View from City Road: Why Germans are offered British role model

Click to follow
The Independent Online
Settlement of a last-minute blocking action in New York brought by Standard Chartered paved the way last night for a formal go-ahead for the rescue of Metallgesellschaft, the German engineering and trading conglomerate. But the repercussions rumble on, not least with a debate in Germany in which Britain is being held up as a model of good corporate governance.

This shift of cultural ground takes some getting used to, since it is Germany's corporate structures and long-term banking relationships that are often touted as examples for the UK.

Deutsche Bank, which led the rescue, is the target of much abuse in Germany because one of its directors was chairman of MG's supervisory board and did not know until too late what was going on.

In its own defence Deutsche claims that the top-level board is blameless and is dropping heavy hints that the fault lay with the executive board, saying all will be clear in two weeks' time when the true story is revealed to shareholders. This might be called the Queens Moat defence, or 'Nobody told us what was going on'.

Despite Deutsche's robust attitude, Ellen Schneider-Lenne, a member of its management board, said this week that German companies could learn from the best practices of Anglo-Saxon boards.
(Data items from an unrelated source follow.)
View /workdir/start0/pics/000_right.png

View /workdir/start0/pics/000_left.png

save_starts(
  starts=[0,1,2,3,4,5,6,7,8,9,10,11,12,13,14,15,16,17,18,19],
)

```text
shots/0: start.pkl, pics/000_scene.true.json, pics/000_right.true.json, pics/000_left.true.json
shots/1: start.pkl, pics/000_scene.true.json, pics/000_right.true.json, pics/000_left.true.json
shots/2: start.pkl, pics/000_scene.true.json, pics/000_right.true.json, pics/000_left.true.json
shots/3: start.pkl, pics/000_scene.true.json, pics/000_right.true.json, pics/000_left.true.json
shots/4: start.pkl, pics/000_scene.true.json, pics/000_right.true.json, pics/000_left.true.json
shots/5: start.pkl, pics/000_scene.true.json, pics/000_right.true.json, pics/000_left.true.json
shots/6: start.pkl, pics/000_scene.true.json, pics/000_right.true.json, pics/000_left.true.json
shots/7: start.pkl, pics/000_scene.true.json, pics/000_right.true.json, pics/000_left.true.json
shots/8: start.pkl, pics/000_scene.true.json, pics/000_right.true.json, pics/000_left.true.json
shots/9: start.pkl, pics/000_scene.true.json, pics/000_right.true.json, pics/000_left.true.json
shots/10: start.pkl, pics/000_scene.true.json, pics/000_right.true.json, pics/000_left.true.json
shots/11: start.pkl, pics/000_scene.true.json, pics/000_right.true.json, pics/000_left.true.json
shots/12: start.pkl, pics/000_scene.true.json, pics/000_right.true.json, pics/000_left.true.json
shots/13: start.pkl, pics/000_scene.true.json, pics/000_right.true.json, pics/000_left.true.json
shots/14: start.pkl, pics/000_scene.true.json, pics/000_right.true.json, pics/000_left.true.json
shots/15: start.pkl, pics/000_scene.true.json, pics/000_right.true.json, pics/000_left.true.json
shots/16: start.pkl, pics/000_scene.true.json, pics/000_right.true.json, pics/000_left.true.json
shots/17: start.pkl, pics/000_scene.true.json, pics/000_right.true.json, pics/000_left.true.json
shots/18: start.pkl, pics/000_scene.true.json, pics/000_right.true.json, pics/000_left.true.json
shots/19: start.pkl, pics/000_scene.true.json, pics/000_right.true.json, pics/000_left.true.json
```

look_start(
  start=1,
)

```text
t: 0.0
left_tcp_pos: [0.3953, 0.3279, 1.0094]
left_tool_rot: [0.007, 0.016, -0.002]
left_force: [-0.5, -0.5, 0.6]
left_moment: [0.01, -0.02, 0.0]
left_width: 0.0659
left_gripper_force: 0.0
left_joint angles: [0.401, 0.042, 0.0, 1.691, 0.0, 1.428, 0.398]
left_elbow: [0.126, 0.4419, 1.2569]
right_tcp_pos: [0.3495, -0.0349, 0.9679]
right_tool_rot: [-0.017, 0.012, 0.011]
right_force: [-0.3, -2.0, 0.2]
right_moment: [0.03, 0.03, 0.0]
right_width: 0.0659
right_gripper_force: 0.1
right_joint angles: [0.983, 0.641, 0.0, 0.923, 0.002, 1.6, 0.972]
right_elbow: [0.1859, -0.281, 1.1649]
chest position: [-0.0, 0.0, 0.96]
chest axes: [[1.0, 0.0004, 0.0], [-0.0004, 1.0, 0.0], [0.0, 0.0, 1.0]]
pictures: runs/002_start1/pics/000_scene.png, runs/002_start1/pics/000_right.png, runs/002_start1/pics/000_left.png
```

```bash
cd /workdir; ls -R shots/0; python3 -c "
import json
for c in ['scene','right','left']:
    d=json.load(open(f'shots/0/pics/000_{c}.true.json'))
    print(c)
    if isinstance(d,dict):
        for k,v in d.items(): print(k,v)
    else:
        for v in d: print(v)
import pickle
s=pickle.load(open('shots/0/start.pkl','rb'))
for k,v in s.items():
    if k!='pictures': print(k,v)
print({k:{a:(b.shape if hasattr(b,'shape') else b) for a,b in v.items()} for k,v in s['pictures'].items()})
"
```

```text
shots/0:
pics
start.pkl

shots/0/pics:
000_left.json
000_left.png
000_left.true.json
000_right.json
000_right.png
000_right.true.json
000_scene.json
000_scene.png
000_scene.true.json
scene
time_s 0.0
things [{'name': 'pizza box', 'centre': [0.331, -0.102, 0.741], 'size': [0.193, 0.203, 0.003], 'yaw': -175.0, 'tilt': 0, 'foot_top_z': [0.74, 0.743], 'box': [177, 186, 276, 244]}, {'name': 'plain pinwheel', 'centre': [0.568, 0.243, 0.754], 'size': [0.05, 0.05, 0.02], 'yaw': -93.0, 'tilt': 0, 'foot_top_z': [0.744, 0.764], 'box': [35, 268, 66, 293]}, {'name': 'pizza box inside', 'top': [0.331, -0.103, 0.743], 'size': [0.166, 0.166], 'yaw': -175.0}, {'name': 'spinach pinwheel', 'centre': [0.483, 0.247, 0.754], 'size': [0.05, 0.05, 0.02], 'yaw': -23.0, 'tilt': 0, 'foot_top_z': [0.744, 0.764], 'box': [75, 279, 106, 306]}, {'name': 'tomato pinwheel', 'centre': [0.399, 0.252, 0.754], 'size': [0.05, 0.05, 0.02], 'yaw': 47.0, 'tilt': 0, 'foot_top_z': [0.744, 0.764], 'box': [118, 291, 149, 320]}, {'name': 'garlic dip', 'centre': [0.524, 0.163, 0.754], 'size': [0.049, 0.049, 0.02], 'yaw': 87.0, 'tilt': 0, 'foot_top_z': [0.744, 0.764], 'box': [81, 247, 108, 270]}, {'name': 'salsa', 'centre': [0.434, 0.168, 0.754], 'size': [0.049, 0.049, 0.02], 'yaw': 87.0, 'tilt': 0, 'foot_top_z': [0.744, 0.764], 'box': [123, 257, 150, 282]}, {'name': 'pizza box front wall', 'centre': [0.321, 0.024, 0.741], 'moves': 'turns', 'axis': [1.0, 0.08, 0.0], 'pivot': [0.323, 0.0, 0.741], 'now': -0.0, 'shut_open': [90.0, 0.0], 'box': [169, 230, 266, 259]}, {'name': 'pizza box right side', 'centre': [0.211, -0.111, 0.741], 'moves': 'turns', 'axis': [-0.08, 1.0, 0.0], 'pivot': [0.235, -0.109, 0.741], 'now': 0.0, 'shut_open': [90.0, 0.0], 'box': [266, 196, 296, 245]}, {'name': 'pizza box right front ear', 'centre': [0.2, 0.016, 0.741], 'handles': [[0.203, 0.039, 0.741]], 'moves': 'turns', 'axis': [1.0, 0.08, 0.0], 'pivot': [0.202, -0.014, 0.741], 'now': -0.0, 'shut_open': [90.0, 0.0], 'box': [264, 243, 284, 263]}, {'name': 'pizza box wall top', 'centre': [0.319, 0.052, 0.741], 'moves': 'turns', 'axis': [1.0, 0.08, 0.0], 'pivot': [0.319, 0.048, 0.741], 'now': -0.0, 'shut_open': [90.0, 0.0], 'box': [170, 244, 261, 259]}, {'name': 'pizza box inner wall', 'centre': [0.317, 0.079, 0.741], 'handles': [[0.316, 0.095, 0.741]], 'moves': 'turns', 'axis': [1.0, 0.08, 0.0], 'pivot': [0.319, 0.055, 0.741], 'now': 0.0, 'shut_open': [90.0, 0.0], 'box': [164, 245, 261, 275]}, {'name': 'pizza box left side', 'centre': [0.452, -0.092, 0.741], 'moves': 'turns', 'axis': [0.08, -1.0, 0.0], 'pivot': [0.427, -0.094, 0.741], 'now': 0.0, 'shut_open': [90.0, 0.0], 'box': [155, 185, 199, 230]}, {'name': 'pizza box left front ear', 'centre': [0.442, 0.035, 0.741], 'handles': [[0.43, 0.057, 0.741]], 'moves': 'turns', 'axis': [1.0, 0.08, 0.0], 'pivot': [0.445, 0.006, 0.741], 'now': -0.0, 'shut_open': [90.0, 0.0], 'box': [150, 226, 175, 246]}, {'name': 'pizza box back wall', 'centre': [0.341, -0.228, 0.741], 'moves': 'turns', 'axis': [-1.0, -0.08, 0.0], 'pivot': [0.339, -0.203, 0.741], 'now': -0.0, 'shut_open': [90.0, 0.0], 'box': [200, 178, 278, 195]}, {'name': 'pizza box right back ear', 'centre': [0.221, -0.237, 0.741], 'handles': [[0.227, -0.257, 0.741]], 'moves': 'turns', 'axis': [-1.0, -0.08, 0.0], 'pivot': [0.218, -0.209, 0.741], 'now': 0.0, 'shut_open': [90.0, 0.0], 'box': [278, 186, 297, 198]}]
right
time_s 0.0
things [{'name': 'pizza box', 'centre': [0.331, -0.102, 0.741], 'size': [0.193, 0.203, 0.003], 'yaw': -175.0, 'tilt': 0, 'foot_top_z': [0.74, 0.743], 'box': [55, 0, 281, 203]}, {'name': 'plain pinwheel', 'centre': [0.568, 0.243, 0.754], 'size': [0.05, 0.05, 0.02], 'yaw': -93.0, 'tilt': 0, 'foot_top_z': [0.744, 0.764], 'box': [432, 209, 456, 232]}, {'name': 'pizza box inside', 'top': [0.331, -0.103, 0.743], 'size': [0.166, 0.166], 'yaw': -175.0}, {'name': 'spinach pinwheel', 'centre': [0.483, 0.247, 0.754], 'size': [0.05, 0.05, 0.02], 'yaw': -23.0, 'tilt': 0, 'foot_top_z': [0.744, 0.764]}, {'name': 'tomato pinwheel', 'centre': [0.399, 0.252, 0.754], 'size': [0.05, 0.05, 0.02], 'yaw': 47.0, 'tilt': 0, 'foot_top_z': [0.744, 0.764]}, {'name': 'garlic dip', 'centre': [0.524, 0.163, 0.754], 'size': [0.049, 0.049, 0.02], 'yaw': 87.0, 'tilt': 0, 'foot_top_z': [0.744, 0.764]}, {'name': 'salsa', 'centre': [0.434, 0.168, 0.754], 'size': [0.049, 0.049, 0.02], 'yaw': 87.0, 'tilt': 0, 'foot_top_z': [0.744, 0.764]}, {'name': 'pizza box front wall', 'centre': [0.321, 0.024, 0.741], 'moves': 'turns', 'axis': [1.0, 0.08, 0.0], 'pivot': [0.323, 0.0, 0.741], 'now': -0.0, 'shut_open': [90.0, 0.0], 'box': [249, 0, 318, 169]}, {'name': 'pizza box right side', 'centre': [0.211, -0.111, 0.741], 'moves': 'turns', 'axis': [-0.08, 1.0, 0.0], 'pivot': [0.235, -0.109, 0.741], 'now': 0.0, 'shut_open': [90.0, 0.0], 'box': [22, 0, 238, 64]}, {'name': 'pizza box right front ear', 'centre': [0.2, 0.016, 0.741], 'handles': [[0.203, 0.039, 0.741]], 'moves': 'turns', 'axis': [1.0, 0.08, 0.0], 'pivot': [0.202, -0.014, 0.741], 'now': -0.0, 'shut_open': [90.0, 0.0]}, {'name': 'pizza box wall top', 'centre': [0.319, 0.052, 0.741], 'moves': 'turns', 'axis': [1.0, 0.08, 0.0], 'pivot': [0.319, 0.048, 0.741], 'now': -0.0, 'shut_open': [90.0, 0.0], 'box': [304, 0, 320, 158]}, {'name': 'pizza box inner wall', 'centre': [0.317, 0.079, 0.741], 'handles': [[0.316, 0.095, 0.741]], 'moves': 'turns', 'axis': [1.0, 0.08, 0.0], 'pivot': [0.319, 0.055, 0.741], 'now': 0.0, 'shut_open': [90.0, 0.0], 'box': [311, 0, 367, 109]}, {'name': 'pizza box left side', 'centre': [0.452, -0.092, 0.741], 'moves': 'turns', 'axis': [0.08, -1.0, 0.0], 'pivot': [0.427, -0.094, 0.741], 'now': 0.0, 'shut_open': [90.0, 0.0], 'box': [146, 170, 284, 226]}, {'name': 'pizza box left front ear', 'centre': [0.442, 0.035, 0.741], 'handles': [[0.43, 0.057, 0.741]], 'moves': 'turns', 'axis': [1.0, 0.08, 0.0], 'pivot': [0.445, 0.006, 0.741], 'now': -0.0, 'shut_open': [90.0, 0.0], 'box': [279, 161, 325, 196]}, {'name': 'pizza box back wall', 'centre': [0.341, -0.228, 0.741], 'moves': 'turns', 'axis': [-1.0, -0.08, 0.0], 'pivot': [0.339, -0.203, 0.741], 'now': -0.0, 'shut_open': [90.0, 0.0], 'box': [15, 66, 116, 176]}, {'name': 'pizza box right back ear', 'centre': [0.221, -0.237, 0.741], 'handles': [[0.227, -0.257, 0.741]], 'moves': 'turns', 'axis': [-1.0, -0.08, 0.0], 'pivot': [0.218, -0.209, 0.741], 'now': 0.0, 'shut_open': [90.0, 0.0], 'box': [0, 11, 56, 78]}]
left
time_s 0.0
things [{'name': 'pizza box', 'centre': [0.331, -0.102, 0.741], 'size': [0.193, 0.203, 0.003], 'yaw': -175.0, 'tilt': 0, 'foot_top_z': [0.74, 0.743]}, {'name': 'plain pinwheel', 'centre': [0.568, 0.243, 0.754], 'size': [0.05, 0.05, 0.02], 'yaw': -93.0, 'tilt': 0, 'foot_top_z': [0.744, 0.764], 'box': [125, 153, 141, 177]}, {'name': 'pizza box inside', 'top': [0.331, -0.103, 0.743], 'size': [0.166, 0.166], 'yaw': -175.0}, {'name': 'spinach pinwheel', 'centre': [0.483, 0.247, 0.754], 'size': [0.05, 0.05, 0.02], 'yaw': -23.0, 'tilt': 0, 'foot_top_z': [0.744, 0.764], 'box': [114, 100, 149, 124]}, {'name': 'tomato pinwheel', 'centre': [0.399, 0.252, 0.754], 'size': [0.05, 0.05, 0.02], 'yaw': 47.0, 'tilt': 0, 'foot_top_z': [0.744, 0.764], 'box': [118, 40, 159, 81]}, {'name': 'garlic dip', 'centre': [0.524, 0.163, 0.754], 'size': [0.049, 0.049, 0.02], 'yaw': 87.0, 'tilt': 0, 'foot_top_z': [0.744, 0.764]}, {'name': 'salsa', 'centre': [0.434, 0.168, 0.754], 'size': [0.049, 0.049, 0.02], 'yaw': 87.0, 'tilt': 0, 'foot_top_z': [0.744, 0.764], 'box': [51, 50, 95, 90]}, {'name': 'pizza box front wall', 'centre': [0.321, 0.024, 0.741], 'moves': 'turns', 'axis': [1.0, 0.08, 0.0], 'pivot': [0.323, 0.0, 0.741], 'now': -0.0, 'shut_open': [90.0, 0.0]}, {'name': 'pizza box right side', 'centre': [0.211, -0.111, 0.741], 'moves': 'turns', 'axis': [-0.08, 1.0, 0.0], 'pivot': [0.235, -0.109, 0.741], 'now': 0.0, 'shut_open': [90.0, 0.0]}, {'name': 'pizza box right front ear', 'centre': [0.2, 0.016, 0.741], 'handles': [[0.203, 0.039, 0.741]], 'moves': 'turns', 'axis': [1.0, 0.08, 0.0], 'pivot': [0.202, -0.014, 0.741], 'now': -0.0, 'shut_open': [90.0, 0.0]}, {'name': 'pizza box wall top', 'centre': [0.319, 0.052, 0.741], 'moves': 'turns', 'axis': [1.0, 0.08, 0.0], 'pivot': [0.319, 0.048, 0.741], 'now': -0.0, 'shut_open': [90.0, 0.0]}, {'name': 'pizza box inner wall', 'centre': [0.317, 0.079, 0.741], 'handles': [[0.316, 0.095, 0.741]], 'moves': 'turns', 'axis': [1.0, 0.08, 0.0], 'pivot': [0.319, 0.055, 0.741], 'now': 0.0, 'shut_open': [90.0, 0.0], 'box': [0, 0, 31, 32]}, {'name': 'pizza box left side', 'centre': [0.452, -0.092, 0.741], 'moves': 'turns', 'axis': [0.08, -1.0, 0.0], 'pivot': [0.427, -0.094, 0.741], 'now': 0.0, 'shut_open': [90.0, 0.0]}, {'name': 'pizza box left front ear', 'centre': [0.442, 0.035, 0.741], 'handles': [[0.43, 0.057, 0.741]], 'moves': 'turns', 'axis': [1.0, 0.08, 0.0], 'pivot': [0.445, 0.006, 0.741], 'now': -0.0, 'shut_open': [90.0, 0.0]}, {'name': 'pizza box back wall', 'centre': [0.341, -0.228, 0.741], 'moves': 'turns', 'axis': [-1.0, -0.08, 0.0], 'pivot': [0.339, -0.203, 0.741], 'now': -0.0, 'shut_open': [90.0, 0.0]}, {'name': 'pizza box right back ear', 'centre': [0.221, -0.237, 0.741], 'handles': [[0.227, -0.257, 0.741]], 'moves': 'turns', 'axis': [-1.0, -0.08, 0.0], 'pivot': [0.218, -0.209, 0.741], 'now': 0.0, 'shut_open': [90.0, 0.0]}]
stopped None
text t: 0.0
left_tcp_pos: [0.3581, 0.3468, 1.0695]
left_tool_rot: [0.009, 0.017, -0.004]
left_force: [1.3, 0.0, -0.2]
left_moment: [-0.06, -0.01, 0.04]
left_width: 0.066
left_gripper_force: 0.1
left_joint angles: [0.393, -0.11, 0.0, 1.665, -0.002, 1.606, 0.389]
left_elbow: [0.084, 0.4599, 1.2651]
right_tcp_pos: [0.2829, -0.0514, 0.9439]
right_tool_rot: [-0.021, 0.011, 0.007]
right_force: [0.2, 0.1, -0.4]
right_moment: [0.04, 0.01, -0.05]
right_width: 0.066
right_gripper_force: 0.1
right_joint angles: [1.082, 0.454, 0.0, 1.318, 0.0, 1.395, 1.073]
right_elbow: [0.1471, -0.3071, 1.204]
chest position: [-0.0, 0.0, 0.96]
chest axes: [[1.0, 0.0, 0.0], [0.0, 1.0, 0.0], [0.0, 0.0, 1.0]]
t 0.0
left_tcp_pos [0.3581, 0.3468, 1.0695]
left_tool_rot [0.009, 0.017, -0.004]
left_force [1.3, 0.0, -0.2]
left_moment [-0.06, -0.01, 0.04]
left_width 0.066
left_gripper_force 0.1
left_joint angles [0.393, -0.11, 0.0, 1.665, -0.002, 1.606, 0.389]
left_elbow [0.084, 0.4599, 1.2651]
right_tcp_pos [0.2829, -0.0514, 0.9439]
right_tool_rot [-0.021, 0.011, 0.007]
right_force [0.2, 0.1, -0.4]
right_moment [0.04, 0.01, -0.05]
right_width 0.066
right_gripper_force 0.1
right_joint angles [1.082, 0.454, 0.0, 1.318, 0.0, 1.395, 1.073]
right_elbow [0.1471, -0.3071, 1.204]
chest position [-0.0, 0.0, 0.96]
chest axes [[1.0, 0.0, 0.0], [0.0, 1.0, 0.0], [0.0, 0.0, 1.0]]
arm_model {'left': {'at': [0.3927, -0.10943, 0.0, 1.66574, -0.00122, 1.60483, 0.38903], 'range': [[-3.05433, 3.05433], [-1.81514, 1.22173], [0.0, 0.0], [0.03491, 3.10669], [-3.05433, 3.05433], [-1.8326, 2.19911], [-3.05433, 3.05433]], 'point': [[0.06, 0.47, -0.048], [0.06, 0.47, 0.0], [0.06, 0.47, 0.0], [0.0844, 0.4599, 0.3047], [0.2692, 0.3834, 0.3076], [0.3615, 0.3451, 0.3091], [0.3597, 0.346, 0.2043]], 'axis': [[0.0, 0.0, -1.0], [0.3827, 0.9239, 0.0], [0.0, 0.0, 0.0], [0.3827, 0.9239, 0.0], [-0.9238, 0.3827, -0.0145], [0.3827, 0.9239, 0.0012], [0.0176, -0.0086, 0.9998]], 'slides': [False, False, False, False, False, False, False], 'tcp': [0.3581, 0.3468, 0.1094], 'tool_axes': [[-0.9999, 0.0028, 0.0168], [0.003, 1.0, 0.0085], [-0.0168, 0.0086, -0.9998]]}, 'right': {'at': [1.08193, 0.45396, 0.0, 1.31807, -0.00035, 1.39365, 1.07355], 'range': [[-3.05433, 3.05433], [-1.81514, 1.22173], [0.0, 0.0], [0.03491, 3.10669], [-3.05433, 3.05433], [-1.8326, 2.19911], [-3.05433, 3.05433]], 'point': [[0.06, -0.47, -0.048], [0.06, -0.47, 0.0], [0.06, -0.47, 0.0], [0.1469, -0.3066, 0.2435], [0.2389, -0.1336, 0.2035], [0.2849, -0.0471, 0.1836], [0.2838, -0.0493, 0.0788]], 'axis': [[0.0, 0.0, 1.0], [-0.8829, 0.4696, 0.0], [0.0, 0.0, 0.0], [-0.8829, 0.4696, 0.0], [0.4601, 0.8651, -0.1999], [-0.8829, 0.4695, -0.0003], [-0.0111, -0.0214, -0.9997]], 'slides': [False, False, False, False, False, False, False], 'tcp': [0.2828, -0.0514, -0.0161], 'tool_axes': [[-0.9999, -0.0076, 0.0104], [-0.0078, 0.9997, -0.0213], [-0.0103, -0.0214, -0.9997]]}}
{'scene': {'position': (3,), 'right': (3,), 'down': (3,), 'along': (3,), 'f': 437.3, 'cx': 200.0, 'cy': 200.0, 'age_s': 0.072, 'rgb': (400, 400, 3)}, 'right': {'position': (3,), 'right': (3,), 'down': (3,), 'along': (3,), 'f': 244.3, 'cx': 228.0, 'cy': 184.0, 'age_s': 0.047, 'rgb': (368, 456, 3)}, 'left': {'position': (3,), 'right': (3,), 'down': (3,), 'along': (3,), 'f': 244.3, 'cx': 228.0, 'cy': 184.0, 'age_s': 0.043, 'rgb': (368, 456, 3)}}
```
She is on the board of ICI and Morgan Grenfell, so she should know. German supervisory boards, the top- tier bodies that have no equivalent in the UK, meet four times a year. British boards, including non-executives, meet most months, a better practice. She also suggested that German boards could adopt audit committees, members could take on fewer directorships and they should be tougher with executives.

Deutsche, of course, denies this weakens its defence in the MG case. After all, the Cadbury report acknowledged that no system of governance can prevent deception.

But in Germany, as in the UK, there must always be a nagging doubt that a little more aggression by supervisory boards or non-executives might have nipped in the bud some of the recent corporate disasters. The problem is not structures but directors' attitudes.